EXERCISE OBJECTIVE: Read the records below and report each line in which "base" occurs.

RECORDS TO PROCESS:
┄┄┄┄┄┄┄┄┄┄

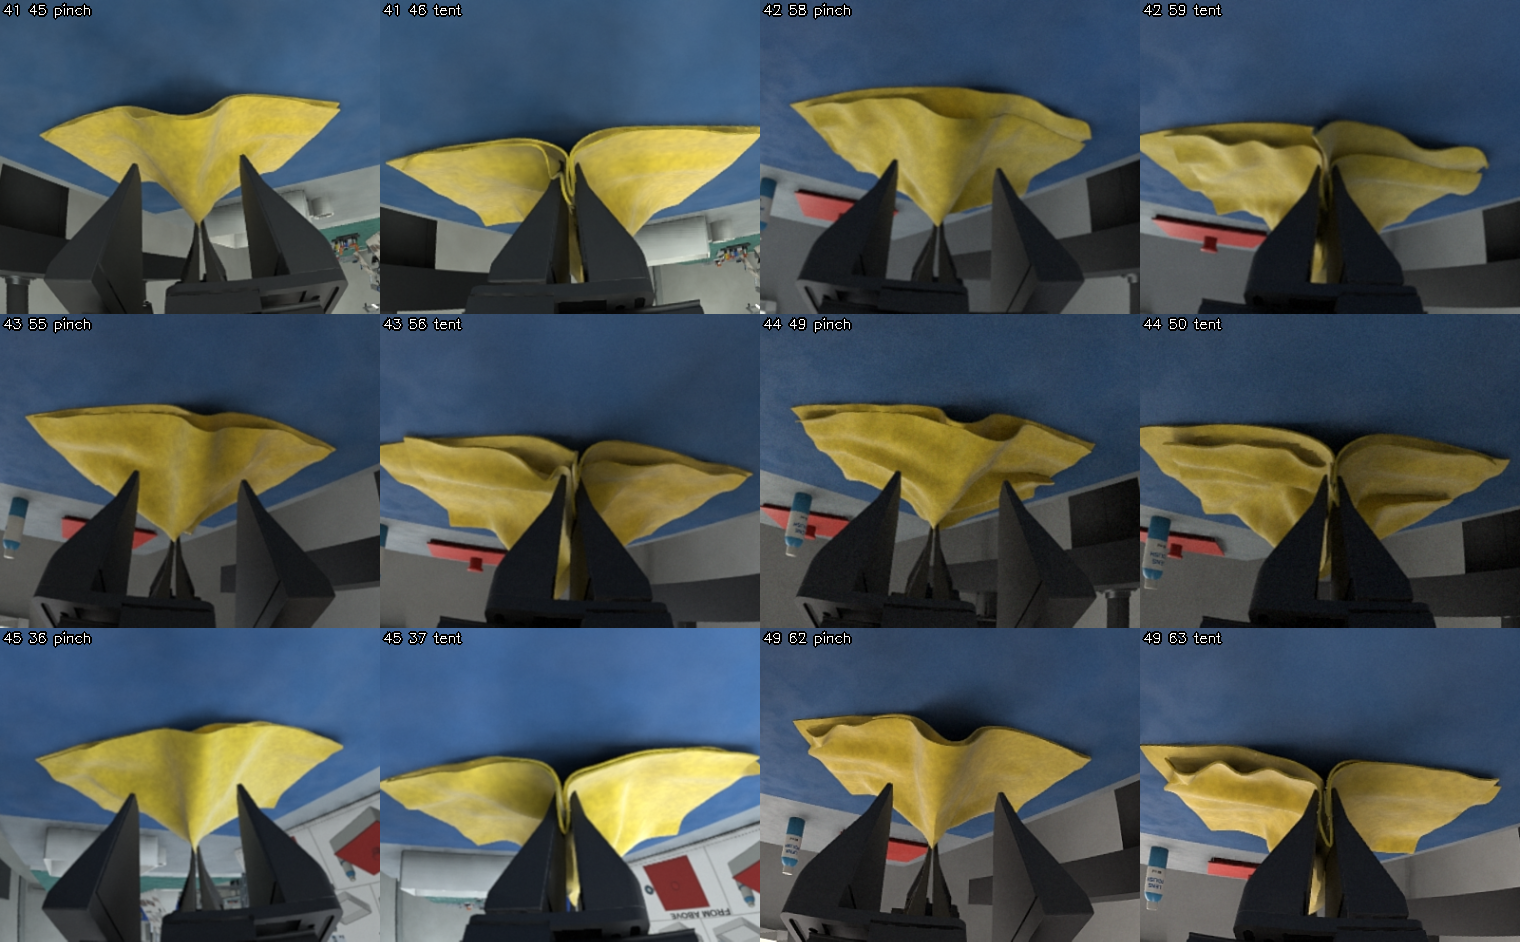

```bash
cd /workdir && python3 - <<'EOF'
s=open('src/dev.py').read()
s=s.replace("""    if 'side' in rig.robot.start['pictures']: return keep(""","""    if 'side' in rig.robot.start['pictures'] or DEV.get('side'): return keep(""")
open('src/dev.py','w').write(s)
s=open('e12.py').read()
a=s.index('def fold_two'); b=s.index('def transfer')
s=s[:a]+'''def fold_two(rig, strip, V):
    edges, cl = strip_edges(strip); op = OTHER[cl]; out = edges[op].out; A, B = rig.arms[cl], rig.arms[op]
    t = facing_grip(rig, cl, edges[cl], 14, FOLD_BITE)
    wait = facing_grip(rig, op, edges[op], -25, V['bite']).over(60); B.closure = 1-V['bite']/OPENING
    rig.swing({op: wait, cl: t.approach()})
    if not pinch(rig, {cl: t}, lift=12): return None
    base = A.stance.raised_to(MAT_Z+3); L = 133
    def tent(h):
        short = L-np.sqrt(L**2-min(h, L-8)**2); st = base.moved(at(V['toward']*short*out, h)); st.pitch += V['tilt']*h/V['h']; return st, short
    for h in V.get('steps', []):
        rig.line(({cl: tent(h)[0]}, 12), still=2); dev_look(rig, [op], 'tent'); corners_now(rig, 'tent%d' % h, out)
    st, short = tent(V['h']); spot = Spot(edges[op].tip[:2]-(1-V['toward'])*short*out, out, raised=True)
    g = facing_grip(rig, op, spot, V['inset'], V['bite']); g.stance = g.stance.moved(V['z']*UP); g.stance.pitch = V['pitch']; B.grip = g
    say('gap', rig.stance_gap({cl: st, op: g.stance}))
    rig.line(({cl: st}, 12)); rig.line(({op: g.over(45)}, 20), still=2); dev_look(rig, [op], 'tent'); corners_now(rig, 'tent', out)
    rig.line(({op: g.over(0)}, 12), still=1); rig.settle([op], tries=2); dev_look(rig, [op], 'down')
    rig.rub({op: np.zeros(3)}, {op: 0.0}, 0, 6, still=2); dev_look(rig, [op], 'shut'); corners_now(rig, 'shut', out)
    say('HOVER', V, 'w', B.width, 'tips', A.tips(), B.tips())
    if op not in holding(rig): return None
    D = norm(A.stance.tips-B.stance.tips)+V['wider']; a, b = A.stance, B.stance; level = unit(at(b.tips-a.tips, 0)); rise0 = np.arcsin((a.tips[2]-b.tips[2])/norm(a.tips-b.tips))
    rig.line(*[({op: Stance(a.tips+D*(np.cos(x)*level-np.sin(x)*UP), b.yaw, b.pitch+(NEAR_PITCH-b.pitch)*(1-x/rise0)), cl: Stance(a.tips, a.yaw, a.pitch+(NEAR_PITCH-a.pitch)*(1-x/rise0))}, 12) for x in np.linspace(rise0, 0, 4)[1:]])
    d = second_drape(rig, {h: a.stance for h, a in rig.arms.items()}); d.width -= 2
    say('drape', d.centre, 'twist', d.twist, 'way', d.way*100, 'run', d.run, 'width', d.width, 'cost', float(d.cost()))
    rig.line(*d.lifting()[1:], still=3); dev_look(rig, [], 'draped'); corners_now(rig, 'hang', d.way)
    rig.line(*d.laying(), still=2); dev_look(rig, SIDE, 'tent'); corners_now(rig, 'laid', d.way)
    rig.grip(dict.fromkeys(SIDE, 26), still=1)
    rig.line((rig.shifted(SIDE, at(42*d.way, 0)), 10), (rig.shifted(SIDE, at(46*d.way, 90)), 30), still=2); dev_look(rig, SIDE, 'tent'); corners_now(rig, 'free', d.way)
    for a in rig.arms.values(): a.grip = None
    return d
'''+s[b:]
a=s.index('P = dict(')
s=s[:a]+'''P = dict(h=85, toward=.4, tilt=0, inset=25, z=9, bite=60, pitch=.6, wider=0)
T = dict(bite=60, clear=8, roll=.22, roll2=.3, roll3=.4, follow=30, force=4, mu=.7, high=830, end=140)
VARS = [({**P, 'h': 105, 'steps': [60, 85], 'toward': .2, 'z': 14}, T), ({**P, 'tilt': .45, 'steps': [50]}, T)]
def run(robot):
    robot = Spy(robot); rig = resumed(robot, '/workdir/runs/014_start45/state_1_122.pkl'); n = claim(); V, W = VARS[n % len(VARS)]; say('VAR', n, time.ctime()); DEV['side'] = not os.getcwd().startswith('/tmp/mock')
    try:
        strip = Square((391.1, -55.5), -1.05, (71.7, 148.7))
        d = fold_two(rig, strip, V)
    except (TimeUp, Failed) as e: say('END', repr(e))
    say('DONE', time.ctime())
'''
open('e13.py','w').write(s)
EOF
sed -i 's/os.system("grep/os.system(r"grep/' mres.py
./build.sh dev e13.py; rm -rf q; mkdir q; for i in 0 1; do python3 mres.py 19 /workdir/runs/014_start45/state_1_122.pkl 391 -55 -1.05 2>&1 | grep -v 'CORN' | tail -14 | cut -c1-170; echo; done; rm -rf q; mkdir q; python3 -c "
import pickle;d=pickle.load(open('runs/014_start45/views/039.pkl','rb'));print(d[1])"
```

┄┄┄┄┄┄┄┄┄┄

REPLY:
    base = A.stance.raised_to(MAT_Z+3); L = 133
        short = L-np.sqrt(L**2-min(h, L-8)**2); st = base.moved(at(V['toward']*short*out, h)); st.pitch += V['tilt']*h/V['h']; return st, short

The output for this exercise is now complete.